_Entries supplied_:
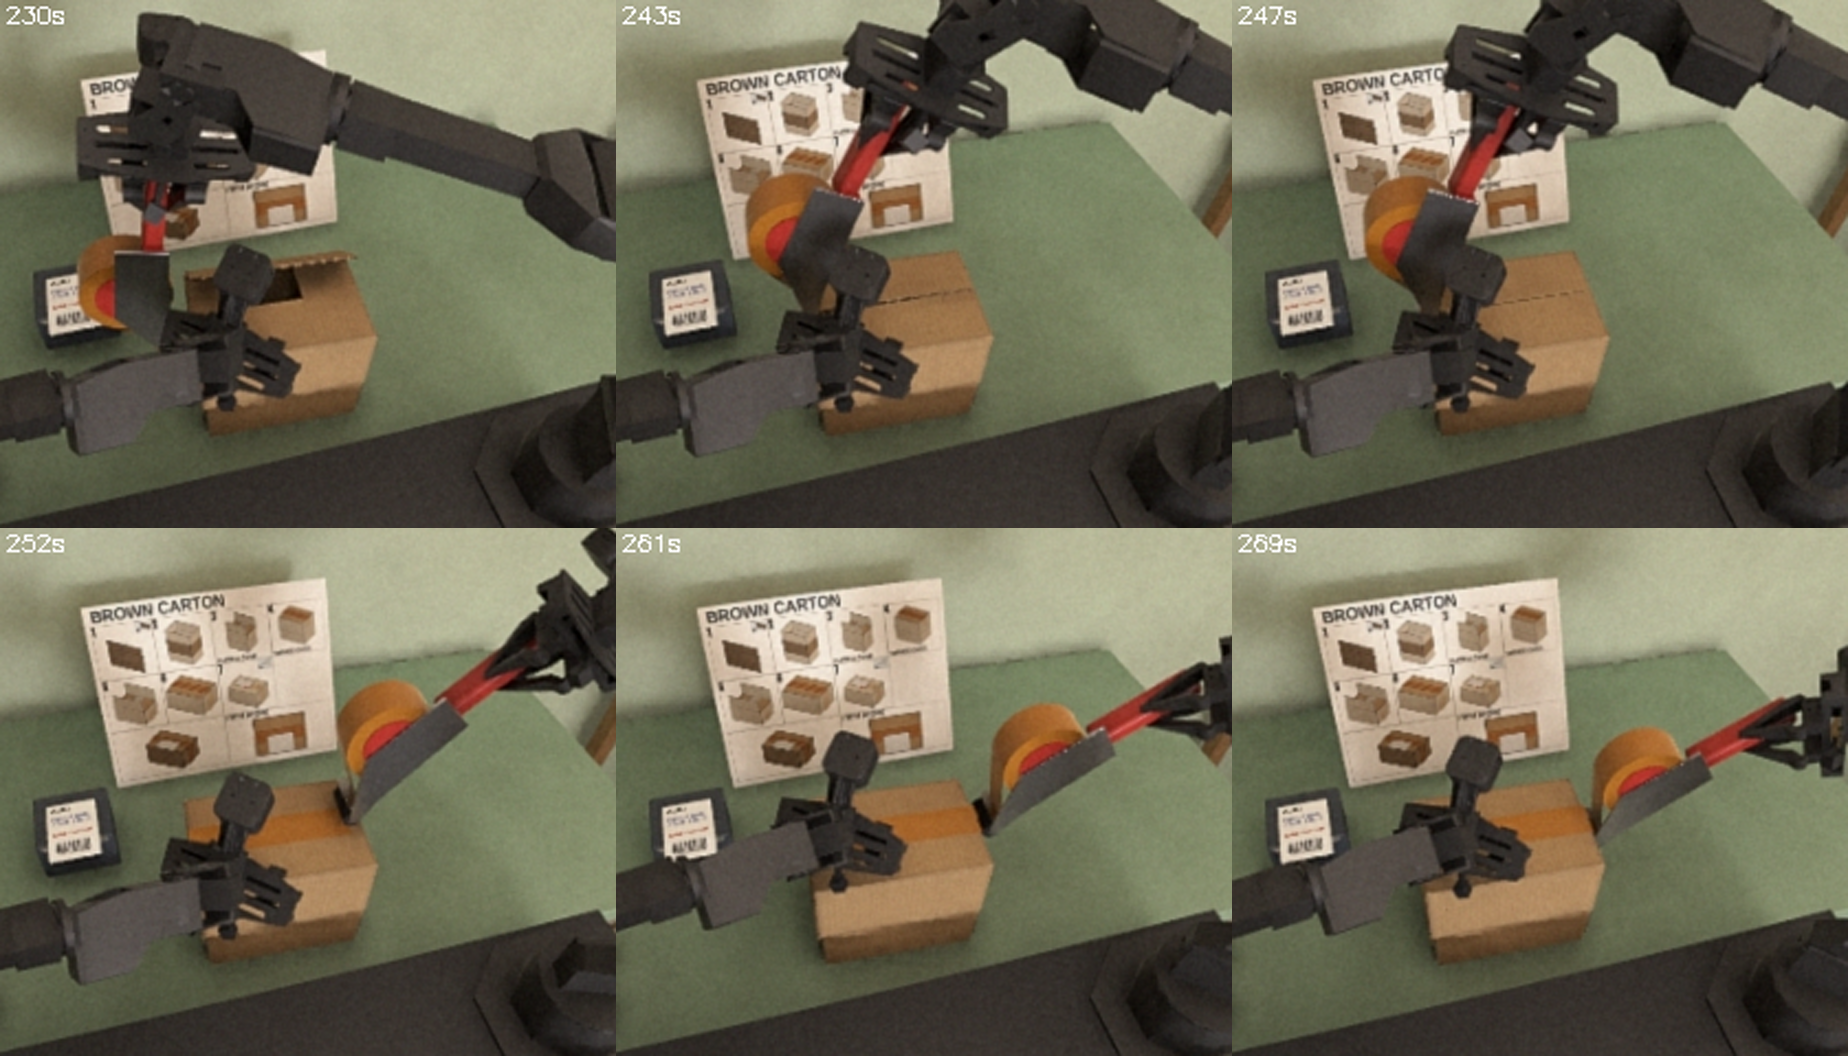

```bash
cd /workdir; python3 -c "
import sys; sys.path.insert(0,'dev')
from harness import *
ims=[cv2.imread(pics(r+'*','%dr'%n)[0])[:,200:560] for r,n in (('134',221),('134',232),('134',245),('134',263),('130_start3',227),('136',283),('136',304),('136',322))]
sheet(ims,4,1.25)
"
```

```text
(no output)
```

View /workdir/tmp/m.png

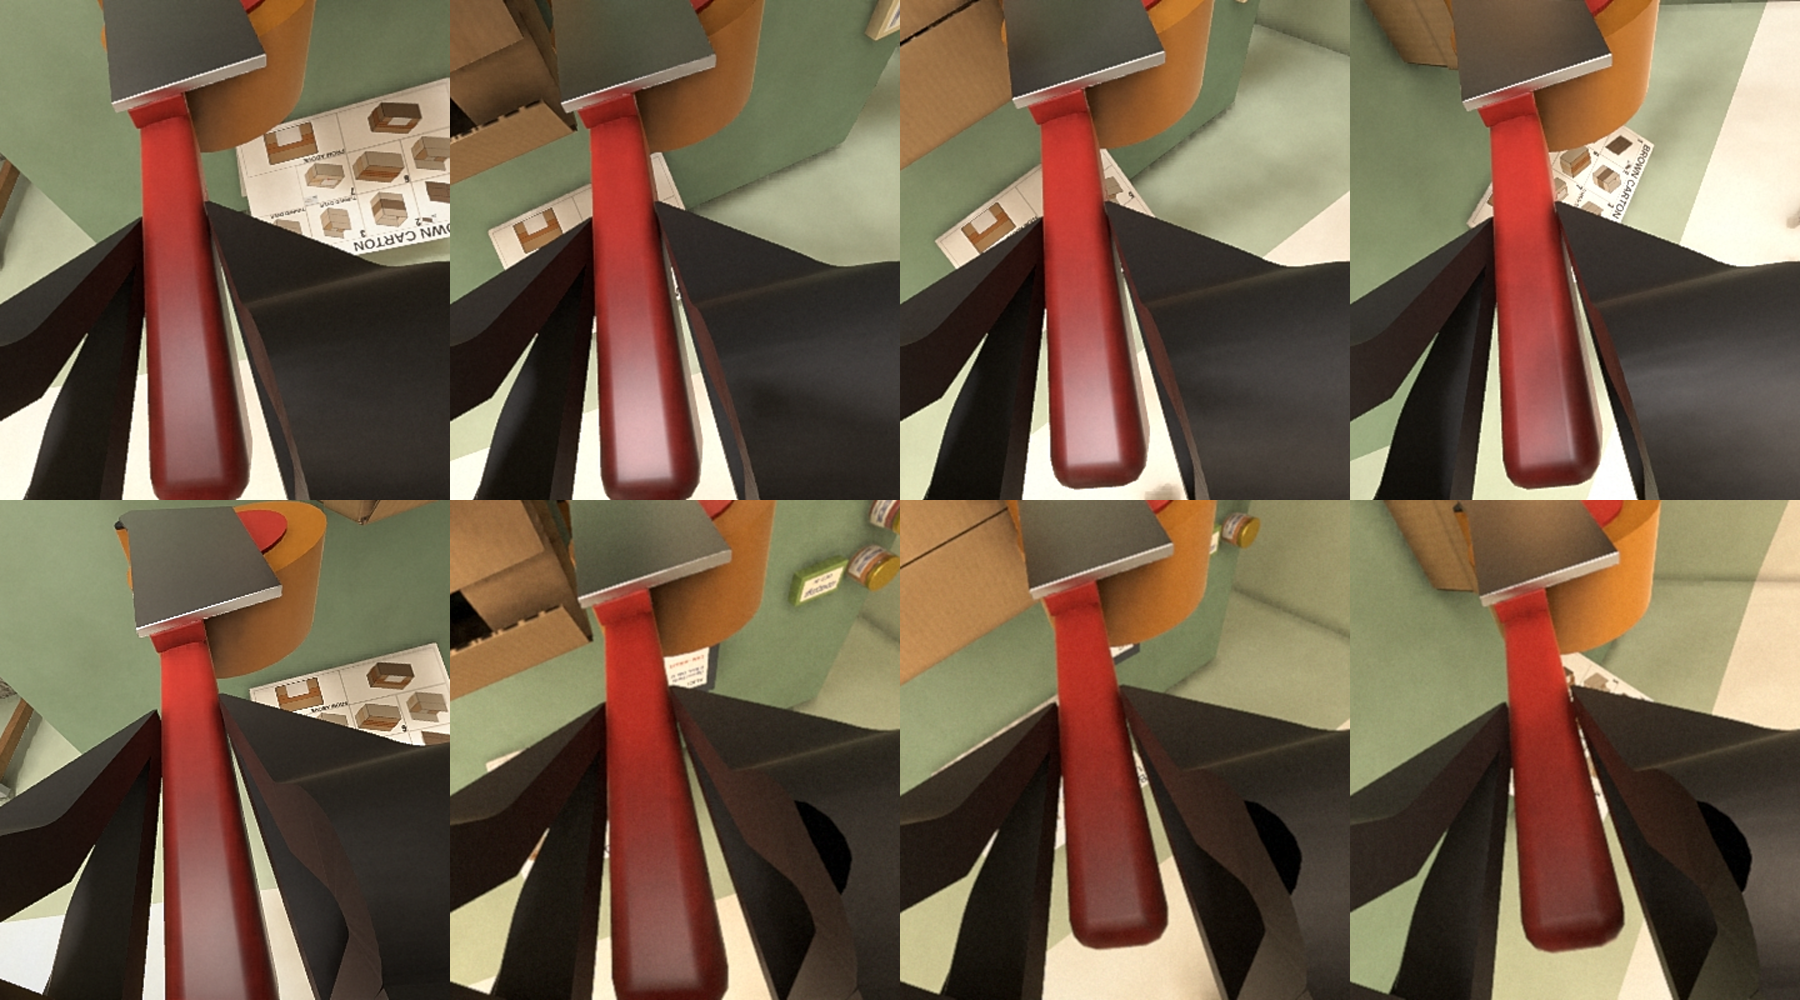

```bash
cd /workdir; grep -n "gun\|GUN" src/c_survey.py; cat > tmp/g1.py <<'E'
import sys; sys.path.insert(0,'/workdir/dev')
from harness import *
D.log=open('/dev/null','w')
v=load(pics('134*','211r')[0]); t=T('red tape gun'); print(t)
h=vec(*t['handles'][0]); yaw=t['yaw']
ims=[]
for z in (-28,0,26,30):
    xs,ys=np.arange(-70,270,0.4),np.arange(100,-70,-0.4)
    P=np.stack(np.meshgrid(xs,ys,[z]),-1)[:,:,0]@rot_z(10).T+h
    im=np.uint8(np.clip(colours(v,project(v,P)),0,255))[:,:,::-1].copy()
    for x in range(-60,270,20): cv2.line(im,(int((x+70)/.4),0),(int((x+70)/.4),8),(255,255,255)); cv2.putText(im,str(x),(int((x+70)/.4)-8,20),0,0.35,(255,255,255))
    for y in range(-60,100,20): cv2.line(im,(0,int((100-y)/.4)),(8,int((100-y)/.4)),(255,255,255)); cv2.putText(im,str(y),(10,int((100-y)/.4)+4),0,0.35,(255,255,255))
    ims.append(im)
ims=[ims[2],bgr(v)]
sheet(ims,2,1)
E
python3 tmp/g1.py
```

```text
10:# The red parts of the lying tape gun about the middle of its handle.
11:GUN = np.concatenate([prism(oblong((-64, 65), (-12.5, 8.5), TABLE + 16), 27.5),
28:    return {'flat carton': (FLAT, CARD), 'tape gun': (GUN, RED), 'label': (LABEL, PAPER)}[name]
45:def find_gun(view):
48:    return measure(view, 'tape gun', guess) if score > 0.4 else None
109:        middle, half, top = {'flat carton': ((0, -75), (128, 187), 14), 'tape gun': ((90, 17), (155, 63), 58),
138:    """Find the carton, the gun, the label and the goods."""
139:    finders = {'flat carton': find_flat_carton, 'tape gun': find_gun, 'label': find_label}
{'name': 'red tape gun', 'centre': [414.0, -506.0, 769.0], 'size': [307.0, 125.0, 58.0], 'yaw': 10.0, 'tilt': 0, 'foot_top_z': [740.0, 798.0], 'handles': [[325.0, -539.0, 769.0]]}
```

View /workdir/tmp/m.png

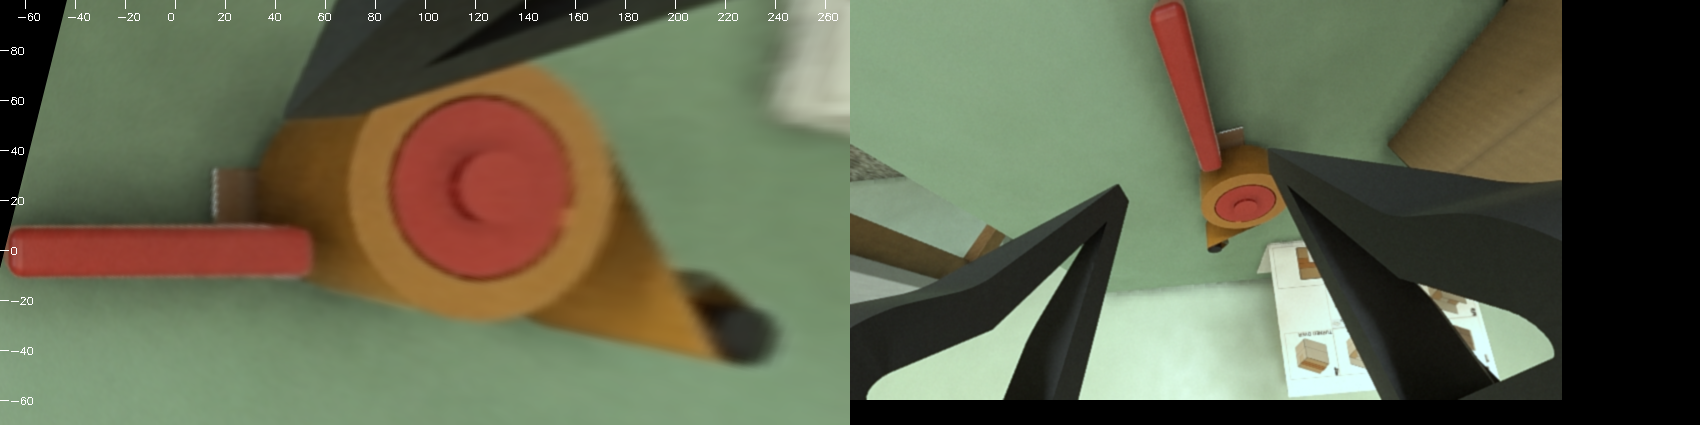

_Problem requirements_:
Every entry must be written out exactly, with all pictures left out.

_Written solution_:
```bash
cd /workdir; python3 -c "
import sys; sys.path.insert(0,'dev')
from harness import *
ims=[cv2.imread(pics(r+'*','%dr'%n)[0])[:,200:560] for r,n in (('134',221),('134',232),('134',245),('134',263),('130_start3',227),('136',283),('136',304),('136',322))]
sheet(ims,4,1.25)
"
```

```text
(no output)
```

View /workdir/tmp/m.png


```bash
cd /workdir; grep -n "gun\|GUN" src/c_survey.py; cat > tmp/g1.py <<'E'
import sys; sys.path.insert(0,'/workdir/dev')
from harness import *
D.log=open('/dev/null','w')
v=load(pics('134*','211r')[0]); t=T('red tape gun'); print(t)
h=vec(*t['handles'][0]); yaw=t['yaw']
ims=[]
for z in (-28,0,26,30):
    xs,ys=np.arange(-70,270,0.4),np.arange(100,-70,-0.4)
    P=np.stack(np.meshgrid(xs,ys,[z]),-1)[:,:,0]@rot_z(10).T+h
    im=np.uint8(np.clip(colours(v,project(v,P)),0,255))[:,:,::-1].copy()
    for x in range(-60,270,20): cv2.line(im,(int((x+70)/.4),0),(int((x+70)/.4),8),(255,255,255)); cv2.putText(im,str(x),(int((x+70)/.4)-8,20),0,0.35,(255,255,255))
    for y in range(-60,100,20): cv2.line(im,(0,int((100-y)/.4)),(8,int((100-y)/.4)),(255,255,255)); cv2.putText(im,str(y),(10,int((100-y)/.4)+4),0,0.35,(255,255,255))
    ims.append(im)
ims=[ims[2],bgr(v)]
sheet(ims,2,1)
E
python3 tmp/g1.py
```

```text
10:# The red parts of the lying tape gun about the middle of its handle.
11:GUN = np.concatenate([prism(oblong((-64, 65), (-12.5, 8.5), TABLE + 16), 27.5),
28:    return {'flat carton': (FLAT, CARD), 'tape gun': (GUN, RED), 'label': (LABEL, PAPER)}[name]
45:def find_gun(view):
48:    return measure(view, 'tape gun', guess) if score > 0.4 else None
109:        middle, half, top = {'flat carton': ((0, -75), (128, 187), 14), 'tape gun': ((90, 17), (155, 63), 58),
138:    """Find the carton, the gun, the label and the goods."""
139:    finders = {'flat carton': find_flat_carton, 'tape gun': find_gun, 'label': find_label}
{'name': 'red tape gun', 'centre': [414.0, -506.0, 769.0], 'size': [307.0, 125.0, 58.0], 'yaw': 10.0, 'tilt': 0, 'foot_top_z': [740.0, 798.0], 'handles': [[325.0, -539.0, 769.0]]}
```

View /workdir/tmp/m.png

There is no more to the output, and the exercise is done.